Now, he says, in the very hour of its most extreme “success”, Europe seems to have become empty from within. Its life seems threatened by a crisis of circulation, and it almost seems to need a transfusion of blood—but that would destroy its own identity. In keeping with this dying of the elemental forces that expressed the soul, the reduced number of births makes one suspect that Europe is also dying out in ethnic terms.
Even in the 1960s Toynbee conceded that the “Western world” was in a crisis. He identified roots of that crisis in the falling away from religion to embrace a cult of technology, of the nation, and of militarism. Ultimately, Ratzinger reminds us, Toynbee identified the crisis as secularism. “But if we can name the cause of the crisis, we can also indicate the path to healing: the religious element must be reintroduced. Toynbee holds that this element includes the religious patrimony of all cultures, but especially what remains of Western Christianity.”

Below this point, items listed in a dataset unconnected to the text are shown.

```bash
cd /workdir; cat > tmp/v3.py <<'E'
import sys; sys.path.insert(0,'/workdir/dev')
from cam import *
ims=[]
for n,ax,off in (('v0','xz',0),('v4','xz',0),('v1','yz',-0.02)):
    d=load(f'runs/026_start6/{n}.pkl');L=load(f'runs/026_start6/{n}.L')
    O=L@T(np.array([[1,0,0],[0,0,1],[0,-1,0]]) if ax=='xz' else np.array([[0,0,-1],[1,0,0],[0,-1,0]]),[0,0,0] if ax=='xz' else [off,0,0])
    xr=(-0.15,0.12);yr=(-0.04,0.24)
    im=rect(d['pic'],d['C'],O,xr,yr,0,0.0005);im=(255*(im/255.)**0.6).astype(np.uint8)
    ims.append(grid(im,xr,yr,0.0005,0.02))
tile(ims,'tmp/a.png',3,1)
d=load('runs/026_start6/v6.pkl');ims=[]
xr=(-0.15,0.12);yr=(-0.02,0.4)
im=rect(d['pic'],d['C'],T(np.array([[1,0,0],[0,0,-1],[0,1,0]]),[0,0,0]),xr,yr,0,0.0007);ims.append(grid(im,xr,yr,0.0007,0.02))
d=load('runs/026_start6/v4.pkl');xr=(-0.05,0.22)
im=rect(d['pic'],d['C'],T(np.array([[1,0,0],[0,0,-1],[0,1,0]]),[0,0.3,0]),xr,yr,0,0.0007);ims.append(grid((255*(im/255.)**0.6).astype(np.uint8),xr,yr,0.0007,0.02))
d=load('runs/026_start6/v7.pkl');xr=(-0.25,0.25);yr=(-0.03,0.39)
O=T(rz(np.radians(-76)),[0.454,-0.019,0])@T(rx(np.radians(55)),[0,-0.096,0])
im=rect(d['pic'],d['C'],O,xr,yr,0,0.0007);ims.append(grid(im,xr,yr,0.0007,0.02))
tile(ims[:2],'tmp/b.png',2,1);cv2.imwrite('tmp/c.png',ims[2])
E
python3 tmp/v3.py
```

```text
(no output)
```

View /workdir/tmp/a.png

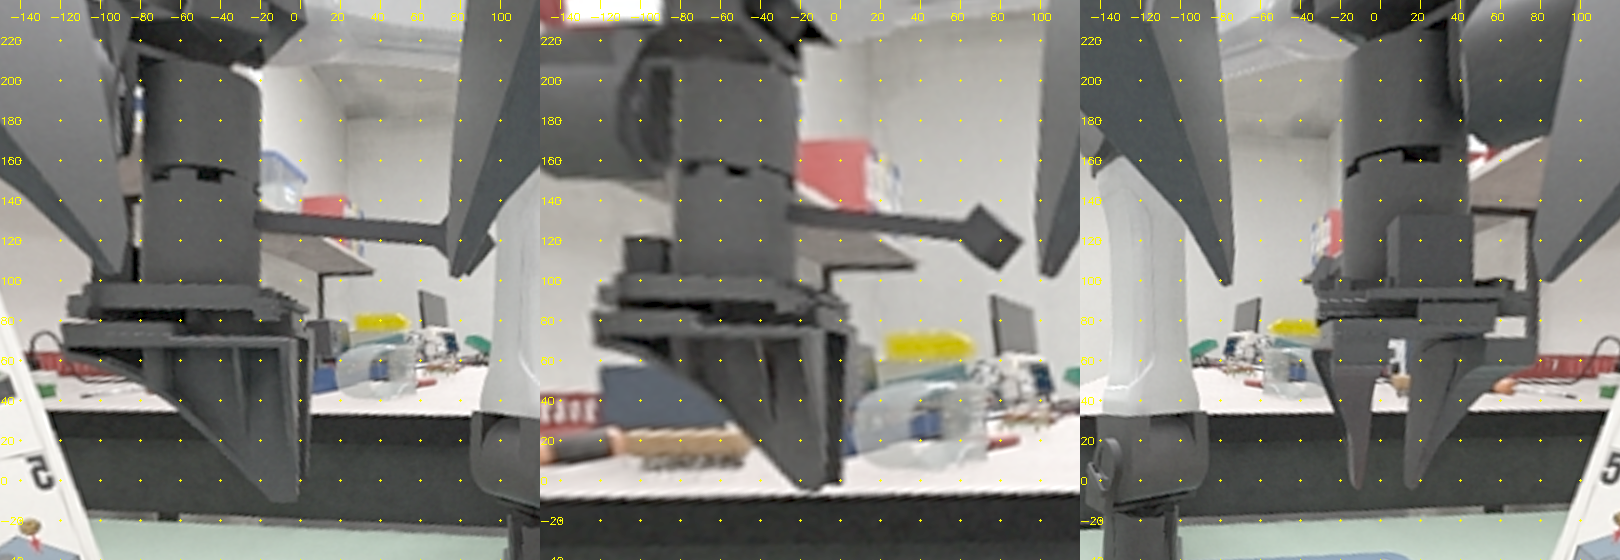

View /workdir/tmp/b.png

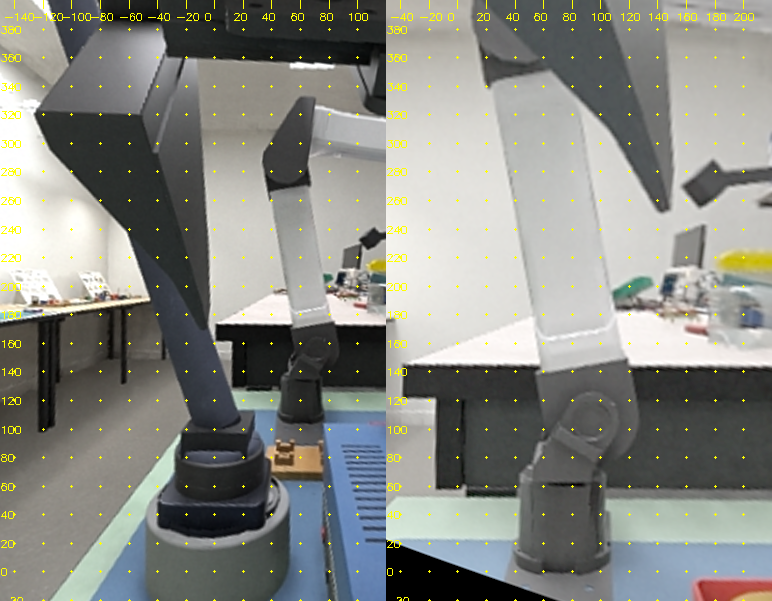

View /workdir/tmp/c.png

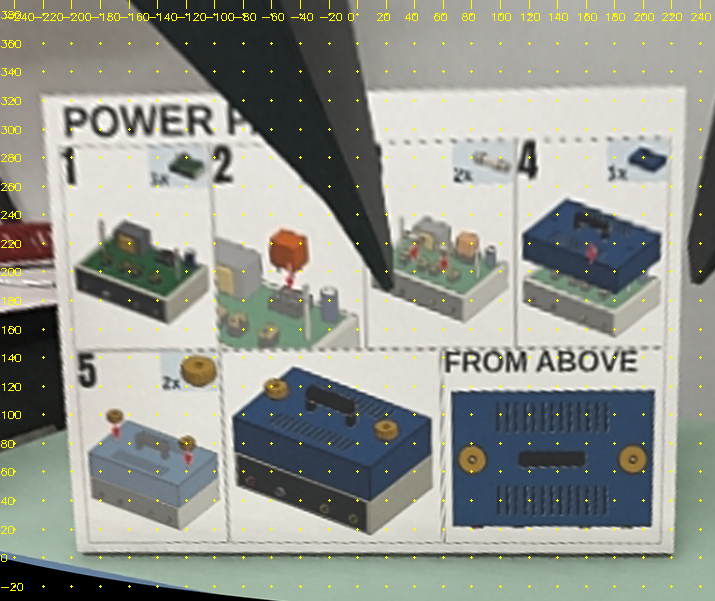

Ratzinger talks of the collapse of Communism and implies that this brought with it a kind of false dawn of a new age. For him the real catastrophe that the Communist regimes left behind was not economic, it was the devastation of souls, the destruction of moral consciousness. He holds that the fundamental contemporary problem for Europe and for the world is the almost total silence about the moral and religious problems that were the real heart of the Communist aberration.
Christian ideals are real ideals, not dreams. They are the very stuff of life and death, of human conception, birth, living with our feet on the ground but with our heads, through the medium of body and soul, in Heaven. This was part of the original inspiration of the practical political men who set the European Union on its path. This has been wilfully abandoned.
As Ratzinger puts it: The initial enthusiasm for a return to the great constant elements of the Christian heritage soon evaporated, and European unification proceeded almost exclusively from the economic perspective. Scant attention was paid to the question of the intellectual foundations of such a community.
Applebaum concludes her assessment of our prospects recalling an observation by a
European diplomat of her acquaintance who likes to compare Europe and the US to the Western and Eastern halves of the old Roman Empire. The West imploded, with drama, violence and crazy Caesars; the Byzantine East lingered on, bureaucratic, stodgy, and predictable, for many centuries. It’s not exactly an optimistic precedent for Europeans, but it’s a comforting one.
It might be comforting until we remember the ultimate fate of that stodgy old empire. It was overrun by Islam. The book which Applebaum does not include in her review is Douglas Murray’s best-selling The Strange Death of Europe, published in May. She might have done and had she it might have shattered any comfort her diplomat friend was seeking to convey to us.
Our European masters may not be just dreaming. They may be sleepwalking and leading us over a precipice.